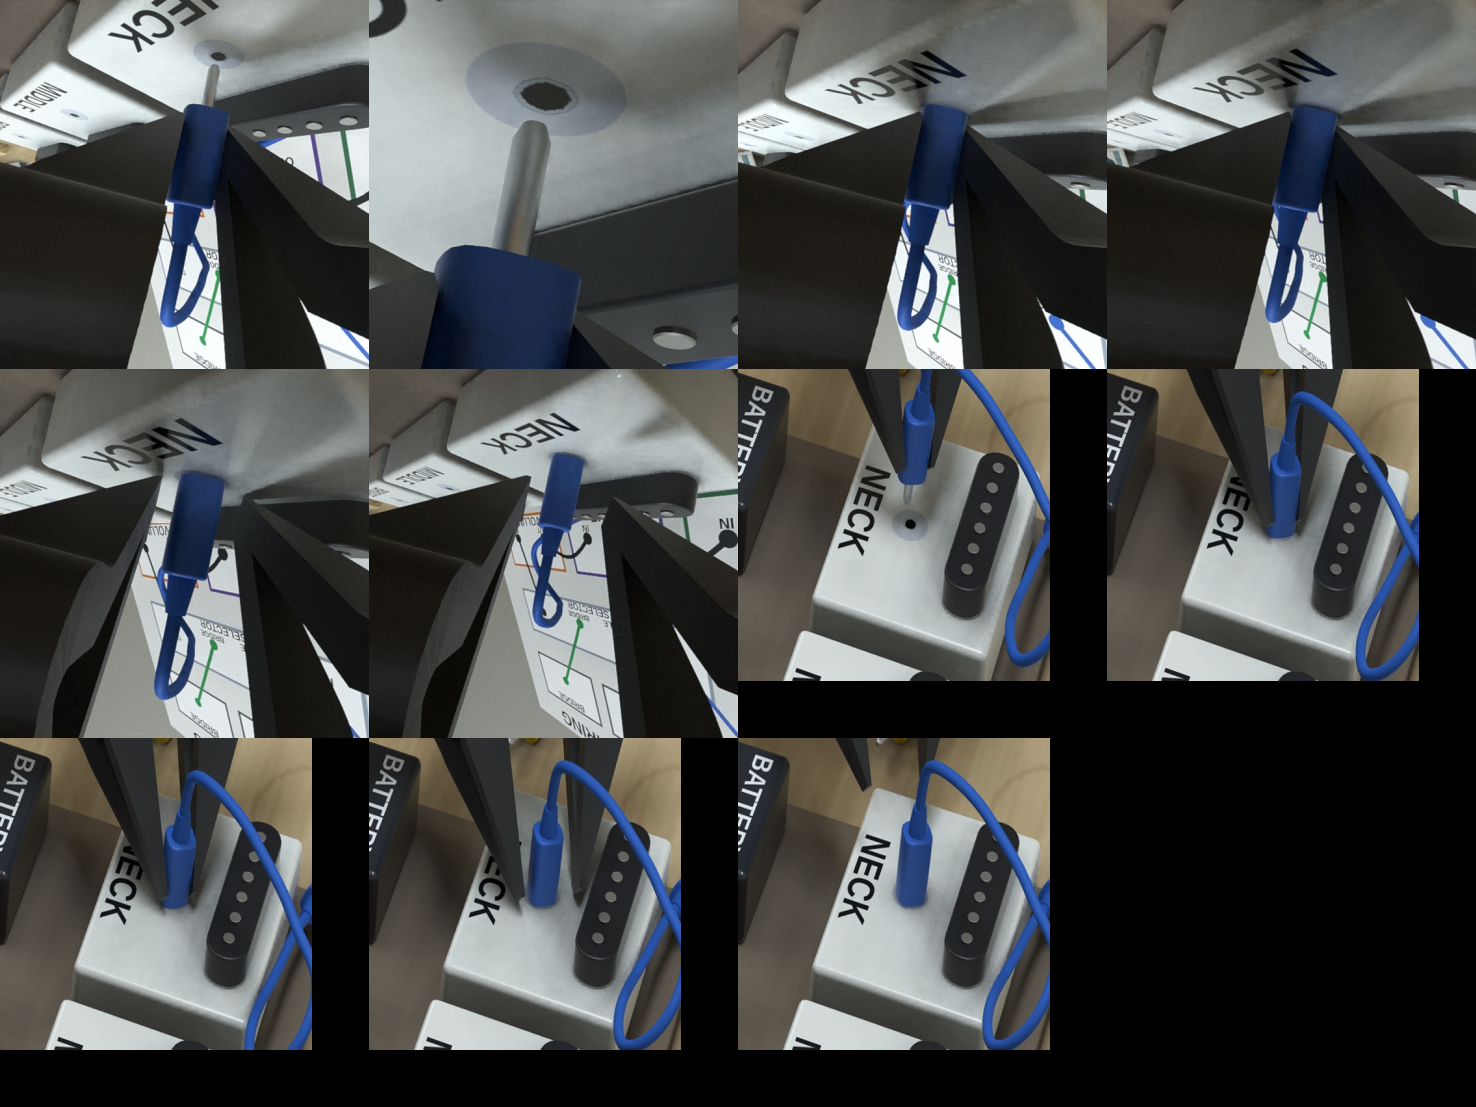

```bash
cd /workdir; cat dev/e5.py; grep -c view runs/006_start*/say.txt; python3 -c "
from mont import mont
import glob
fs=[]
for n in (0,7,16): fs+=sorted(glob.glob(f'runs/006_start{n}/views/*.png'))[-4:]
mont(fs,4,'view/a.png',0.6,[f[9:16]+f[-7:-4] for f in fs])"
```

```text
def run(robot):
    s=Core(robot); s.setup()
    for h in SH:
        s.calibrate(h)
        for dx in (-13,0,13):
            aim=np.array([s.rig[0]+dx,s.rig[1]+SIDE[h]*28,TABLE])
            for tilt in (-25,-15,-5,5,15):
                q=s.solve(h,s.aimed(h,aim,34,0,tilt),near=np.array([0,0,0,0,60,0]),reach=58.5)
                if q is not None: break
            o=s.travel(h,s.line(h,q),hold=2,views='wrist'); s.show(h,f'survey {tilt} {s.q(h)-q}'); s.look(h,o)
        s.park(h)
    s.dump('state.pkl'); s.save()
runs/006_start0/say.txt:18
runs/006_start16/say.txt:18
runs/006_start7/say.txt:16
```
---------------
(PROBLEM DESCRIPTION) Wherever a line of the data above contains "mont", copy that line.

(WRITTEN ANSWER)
from mont import mont
mont(fs,4,'view/a.png',0.6,[f[9:16]+f[-7:-4] for f in fs])"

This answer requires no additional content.